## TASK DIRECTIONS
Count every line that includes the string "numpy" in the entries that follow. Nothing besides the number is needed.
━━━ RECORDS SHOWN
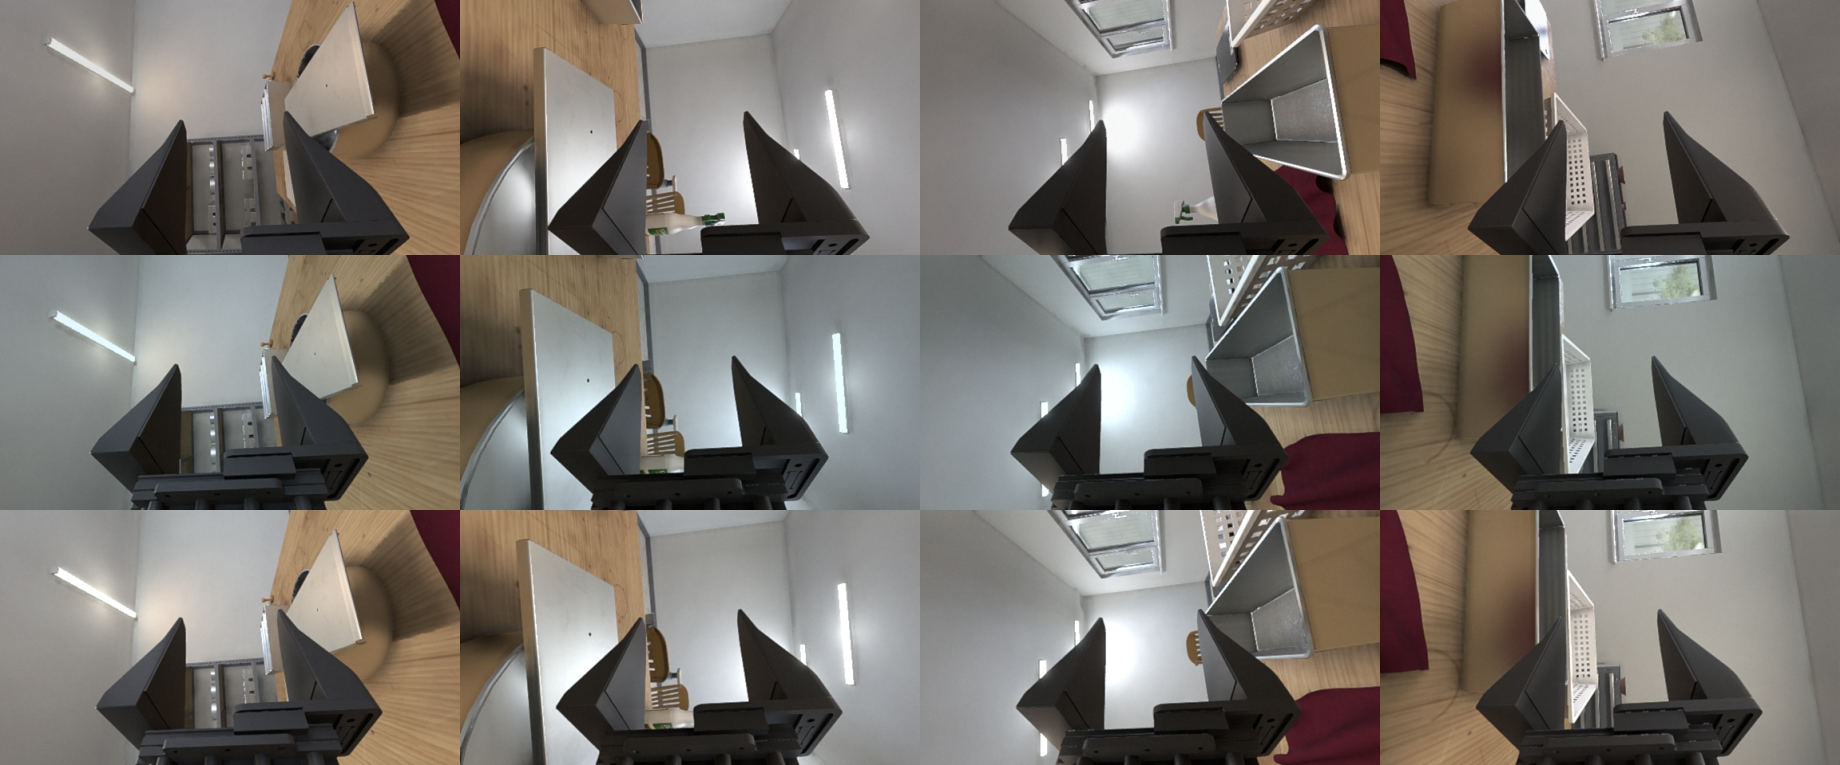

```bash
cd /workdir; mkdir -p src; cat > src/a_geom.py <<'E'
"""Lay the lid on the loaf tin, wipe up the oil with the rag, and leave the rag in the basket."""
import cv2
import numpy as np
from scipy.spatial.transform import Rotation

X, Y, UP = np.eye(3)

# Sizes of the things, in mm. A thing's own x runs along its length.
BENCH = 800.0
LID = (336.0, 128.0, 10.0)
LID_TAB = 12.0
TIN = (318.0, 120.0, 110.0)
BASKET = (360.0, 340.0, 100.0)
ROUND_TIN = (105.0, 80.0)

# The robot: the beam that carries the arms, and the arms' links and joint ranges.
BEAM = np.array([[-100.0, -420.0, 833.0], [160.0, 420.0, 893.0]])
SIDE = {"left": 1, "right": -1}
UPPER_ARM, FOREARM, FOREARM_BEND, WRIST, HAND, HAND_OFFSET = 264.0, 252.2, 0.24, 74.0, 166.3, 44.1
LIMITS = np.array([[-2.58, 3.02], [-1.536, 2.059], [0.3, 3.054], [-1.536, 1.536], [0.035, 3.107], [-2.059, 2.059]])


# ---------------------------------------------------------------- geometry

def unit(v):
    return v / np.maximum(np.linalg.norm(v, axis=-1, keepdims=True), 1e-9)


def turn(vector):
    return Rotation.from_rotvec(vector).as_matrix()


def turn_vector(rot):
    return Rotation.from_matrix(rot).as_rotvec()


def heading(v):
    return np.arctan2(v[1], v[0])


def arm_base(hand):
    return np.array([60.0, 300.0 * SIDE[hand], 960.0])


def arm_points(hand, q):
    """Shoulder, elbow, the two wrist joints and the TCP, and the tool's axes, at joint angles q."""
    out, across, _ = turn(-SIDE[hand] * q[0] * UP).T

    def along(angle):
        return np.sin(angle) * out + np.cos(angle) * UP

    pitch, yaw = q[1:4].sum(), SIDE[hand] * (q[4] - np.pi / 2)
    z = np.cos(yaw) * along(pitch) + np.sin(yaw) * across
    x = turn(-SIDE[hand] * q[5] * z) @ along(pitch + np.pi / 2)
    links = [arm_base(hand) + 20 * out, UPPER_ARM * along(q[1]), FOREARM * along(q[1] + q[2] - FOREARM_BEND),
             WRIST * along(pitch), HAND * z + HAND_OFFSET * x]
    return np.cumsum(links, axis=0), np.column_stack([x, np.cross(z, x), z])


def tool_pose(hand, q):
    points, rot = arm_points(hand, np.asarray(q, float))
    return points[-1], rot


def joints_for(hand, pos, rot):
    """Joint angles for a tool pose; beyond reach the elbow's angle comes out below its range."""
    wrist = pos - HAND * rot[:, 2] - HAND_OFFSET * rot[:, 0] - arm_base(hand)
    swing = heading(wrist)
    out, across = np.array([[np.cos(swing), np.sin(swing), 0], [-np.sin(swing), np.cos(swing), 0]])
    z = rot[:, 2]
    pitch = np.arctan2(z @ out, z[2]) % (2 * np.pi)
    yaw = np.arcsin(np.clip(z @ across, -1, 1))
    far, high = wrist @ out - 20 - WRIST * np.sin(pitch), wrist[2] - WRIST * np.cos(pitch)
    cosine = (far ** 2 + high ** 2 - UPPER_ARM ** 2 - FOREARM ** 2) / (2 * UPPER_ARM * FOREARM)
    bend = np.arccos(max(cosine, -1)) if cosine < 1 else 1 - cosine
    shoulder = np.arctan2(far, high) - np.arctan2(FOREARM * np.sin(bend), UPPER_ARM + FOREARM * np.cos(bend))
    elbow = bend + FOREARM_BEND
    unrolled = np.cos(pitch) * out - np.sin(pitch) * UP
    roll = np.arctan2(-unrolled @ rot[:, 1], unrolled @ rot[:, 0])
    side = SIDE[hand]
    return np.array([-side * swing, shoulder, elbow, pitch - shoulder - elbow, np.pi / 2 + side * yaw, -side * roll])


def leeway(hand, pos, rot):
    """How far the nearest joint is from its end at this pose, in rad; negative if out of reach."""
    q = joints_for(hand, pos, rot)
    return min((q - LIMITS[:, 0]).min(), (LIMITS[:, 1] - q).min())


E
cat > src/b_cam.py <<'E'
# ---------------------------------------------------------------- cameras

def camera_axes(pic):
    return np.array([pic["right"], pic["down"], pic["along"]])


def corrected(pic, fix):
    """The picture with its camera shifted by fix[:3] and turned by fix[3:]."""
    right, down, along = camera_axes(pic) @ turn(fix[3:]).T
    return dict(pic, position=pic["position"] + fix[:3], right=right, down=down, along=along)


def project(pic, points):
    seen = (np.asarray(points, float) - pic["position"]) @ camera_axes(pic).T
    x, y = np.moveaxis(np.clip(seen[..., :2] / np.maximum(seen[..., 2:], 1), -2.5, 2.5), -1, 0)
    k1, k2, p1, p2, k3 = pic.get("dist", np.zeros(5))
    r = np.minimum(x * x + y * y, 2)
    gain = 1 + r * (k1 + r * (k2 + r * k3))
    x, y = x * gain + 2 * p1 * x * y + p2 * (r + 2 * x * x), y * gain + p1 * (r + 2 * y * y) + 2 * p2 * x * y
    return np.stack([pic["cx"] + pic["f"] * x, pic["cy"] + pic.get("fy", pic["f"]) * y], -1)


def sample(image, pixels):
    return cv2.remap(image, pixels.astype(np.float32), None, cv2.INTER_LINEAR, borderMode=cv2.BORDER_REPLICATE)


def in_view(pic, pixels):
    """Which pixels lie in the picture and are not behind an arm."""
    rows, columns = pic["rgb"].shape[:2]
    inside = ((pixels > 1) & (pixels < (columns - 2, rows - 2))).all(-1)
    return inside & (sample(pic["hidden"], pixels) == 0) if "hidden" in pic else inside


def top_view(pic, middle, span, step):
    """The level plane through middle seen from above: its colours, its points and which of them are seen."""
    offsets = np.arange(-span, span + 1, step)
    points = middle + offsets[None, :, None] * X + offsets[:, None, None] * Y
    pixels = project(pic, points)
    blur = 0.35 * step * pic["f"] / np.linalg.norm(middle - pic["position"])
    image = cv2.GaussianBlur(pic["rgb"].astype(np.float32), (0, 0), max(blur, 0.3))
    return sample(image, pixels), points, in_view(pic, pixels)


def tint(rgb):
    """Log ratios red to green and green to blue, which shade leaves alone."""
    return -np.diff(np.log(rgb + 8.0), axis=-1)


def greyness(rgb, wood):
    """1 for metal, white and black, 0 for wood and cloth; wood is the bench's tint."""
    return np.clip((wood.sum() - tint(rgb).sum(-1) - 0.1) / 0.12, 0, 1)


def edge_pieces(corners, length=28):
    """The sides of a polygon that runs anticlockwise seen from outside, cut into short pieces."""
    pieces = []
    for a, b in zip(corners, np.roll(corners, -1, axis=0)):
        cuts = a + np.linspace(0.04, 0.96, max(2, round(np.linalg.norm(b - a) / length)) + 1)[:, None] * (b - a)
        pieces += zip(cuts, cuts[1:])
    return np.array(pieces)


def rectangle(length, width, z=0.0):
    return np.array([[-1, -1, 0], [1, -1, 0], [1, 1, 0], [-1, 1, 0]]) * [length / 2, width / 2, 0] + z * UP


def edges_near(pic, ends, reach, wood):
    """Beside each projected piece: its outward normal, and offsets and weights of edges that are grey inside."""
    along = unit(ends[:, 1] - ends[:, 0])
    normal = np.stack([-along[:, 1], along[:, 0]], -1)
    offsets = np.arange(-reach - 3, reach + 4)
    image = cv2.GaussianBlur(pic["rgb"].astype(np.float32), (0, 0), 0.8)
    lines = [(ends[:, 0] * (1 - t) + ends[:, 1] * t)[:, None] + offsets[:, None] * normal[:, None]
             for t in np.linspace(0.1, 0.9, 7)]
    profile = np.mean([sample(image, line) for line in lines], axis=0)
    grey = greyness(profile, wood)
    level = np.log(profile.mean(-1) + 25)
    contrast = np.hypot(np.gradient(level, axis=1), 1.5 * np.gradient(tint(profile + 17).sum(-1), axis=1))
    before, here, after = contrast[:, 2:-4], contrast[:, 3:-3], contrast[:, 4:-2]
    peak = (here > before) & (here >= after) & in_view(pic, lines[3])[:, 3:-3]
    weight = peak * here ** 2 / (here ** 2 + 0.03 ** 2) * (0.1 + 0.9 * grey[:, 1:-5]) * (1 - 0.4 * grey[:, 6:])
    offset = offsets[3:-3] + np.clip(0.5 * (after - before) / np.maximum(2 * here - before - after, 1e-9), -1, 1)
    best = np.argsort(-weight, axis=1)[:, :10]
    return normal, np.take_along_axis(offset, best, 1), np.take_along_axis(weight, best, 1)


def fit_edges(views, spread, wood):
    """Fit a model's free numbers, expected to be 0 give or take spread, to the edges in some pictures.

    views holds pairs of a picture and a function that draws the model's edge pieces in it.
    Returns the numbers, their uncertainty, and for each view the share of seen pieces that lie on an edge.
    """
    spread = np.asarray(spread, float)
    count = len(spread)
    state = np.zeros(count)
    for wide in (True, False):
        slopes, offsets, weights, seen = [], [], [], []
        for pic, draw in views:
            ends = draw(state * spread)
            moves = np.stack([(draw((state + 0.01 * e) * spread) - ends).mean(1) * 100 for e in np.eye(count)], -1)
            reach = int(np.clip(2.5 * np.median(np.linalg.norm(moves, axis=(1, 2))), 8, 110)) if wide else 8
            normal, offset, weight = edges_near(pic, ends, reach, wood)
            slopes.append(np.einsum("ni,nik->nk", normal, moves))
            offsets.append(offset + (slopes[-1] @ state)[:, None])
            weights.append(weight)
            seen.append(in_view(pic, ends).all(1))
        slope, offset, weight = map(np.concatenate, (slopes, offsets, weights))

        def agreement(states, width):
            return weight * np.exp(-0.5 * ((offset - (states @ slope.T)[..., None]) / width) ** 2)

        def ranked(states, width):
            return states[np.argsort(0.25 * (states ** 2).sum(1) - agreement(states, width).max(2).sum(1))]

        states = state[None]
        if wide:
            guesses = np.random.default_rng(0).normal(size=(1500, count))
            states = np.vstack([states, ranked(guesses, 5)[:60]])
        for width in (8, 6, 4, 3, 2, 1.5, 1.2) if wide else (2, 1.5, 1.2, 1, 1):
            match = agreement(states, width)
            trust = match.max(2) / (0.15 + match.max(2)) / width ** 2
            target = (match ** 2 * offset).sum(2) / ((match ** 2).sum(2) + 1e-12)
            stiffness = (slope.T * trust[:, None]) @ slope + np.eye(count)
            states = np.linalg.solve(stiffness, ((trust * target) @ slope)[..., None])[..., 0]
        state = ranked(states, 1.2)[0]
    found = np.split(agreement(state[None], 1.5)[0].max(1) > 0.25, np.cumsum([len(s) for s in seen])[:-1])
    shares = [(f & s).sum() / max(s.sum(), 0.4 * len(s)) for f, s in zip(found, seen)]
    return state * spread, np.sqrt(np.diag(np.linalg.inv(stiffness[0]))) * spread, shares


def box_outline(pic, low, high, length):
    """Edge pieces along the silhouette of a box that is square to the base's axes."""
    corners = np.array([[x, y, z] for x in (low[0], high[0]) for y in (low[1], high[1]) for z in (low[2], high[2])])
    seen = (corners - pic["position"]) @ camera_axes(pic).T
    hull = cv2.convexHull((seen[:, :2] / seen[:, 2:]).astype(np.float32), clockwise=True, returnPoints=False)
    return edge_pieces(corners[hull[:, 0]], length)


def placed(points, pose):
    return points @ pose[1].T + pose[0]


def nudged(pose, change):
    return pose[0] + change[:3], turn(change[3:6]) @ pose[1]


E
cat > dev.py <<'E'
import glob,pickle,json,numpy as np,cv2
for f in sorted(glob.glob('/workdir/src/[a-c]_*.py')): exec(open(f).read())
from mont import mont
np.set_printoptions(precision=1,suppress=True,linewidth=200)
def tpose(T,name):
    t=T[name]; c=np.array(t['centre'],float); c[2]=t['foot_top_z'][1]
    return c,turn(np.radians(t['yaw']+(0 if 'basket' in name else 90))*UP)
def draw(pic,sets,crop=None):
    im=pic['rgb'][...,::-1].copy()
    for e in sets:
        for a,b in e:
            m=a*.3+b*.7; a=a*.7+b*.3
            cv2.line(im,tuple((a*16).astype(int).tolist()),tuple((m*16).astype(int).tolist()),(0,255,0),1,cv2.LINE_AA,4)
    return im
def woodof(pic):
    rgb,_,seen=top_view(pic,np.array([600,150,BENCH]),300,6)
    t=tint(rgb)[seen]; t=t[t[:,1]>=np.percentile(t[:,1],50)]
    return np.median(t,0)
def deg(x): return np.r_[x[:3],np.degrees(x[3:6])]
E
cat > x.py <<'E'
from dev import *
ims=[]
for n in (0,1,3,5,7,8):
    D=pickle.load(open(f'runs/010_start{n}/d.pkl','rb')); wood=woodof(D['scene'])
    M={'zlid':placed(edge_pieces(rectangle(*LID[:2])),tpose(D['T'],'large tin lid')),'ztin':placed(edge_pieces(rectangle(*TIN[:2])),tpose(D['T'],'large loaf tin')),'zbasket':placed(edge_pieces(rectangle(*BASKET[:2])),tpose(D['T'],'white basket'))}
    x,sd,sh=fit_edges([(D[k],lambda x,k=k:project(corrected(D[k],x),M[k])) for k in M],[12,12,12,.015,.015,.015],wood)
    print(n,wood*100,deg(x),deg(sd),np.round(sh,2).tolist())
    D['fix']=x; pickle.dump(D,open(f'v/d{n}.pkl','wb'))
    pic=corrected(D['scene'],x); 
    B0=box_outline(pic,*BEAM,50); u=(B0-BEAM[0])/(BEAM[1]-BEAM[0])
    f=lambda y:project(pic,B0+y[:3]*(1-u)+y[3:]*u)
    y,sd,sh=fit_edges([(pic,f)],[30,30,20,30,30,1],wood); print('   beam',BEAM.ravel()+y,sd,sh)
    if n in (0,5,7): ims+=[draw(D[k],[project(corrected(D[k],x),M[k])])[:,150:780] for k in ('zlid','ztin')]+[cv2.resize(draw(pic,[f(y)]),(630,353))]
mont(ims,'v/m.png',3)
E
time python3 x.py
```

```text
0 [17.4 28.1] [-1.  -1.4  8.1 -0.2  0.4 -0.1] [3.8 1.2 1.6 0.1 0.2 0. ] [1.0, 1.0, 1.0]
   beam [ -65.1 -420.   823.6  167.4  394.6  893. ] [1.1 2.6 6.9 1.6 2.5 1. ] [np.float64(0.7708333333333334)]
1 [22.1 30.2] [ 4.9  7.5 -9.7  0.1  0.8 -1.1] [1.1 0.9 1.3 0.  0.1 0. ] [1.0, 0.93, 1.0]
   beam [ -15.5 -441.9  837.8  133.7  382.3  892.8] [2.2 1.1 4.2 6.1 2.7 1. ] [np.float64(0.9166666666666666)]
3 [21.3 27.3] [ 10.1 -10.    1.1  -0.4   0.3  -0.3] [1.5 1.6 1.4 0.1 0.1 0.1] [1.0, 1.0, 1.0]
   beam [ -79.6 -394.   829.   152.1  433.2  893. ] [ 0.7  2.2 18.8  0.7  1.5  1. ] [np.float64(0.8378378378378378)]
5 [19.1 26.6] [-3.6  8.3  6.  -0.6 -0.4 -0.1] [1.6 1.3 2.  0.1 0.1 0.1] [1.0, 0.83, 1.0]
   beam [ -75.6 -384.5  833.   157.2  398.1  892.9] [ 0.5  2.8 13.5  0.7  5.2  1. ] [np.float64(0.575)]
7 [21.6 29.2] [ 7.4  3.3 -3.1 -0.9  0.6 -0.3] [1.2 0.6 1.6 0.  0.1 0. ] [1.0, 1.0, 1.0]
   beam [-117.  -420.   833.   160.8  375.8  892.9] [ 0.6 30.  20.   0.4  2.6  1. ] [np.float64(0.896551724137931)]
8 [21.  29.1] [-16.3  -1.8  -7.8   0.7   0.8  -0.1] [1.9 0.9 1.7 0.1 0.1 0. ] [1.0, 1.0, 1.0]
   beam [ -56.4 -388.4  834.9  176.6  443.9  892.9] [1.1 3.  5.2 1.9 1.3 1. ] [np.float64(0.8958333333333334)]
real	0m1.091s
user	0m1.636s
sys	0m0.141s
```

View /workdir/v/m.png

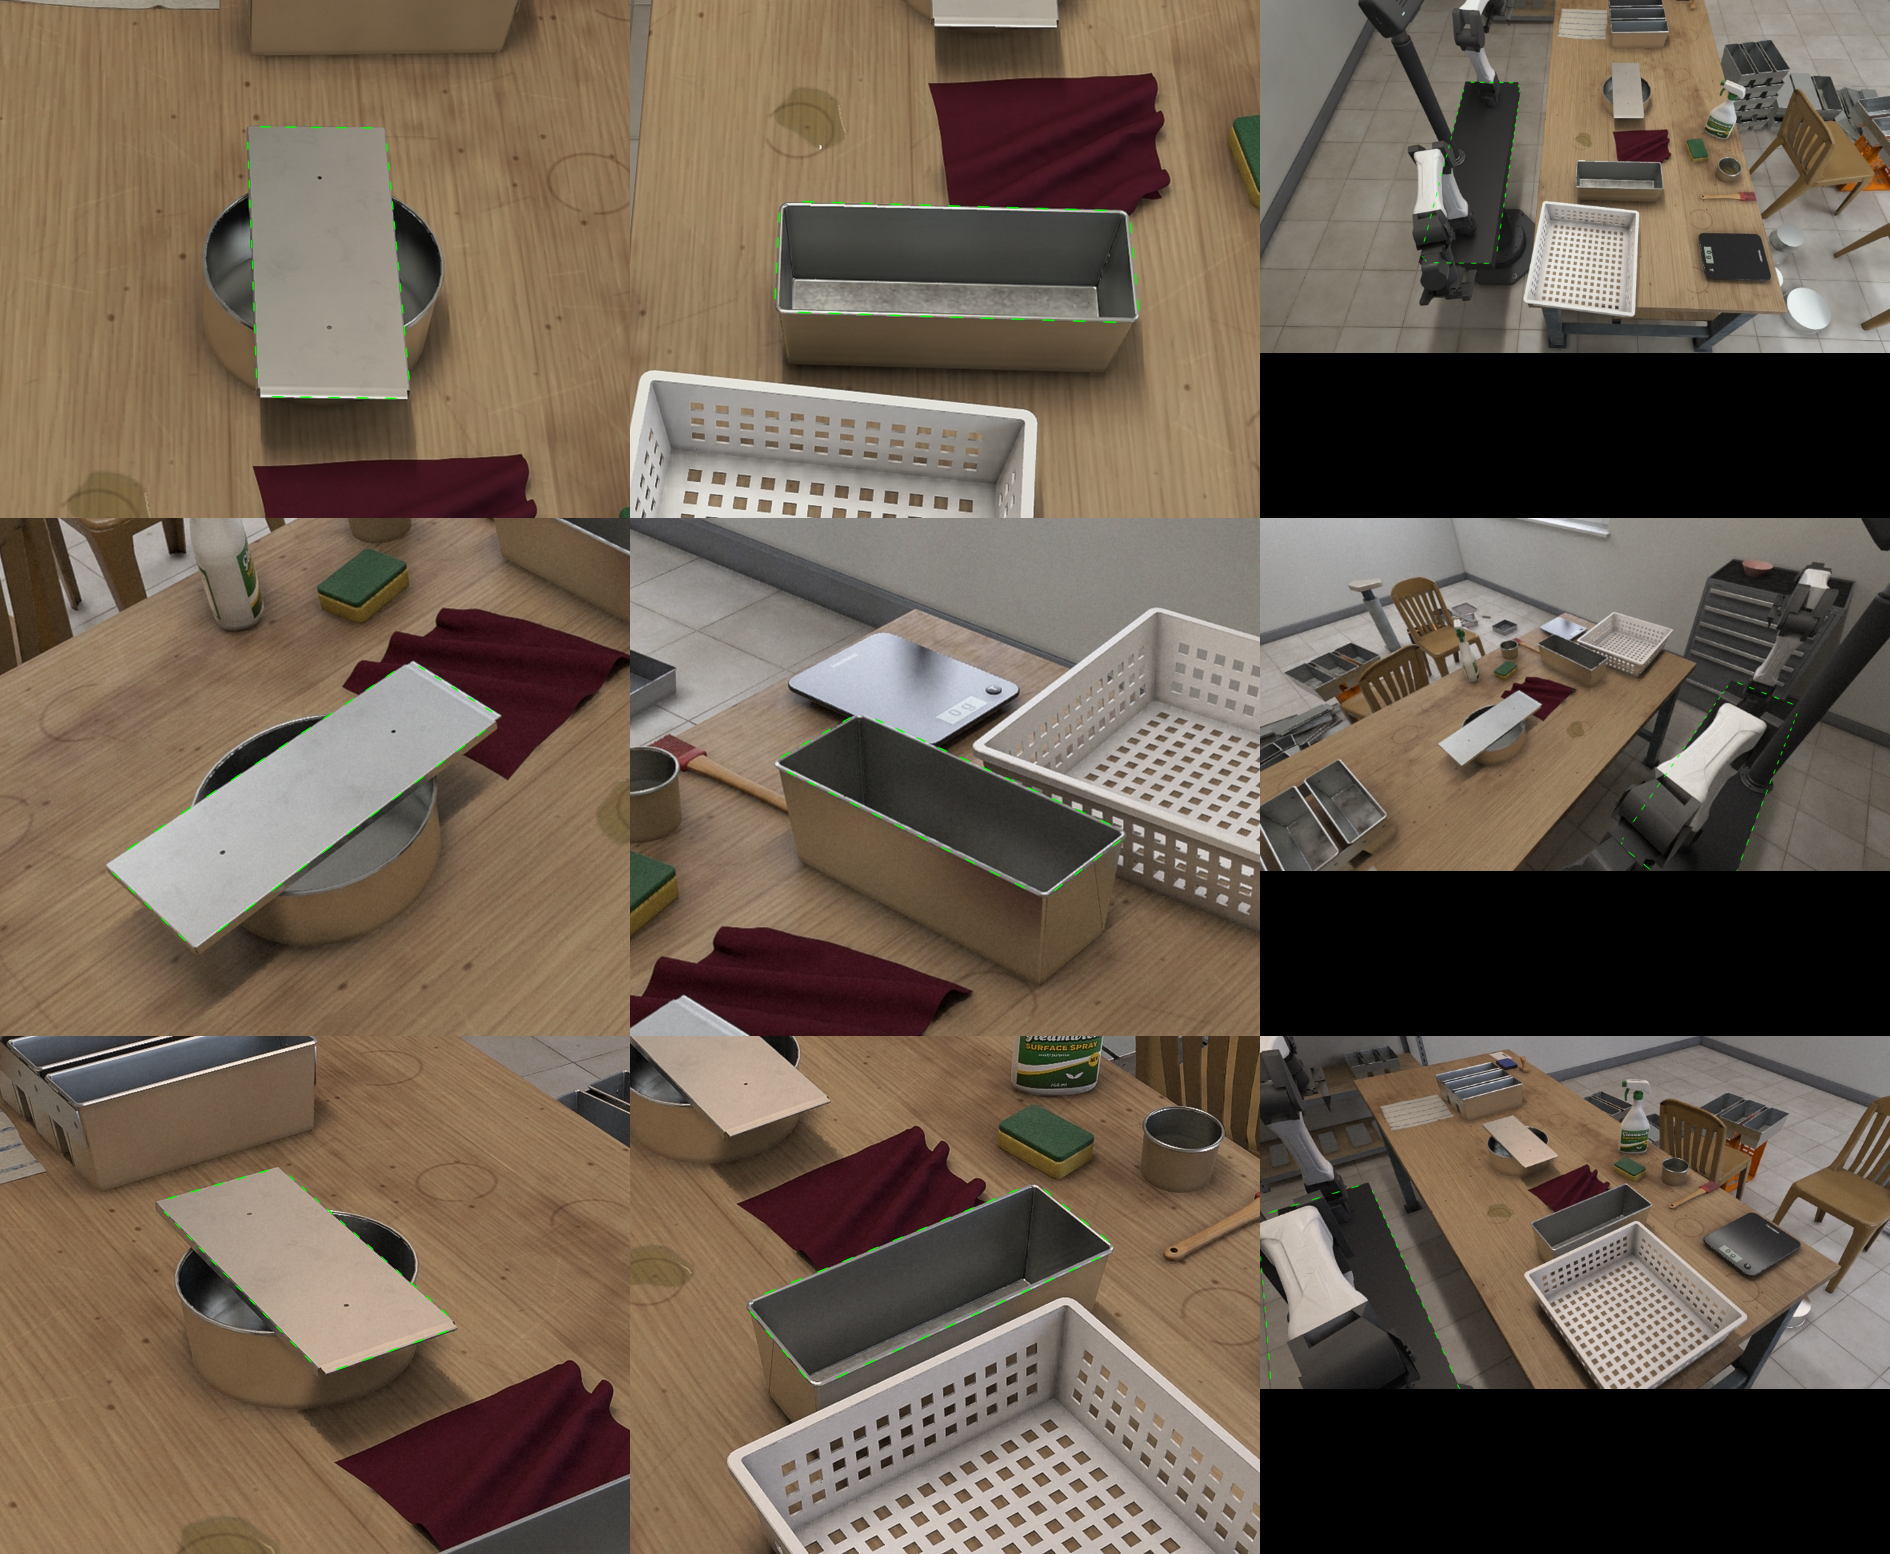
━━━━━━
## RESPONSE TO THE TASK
2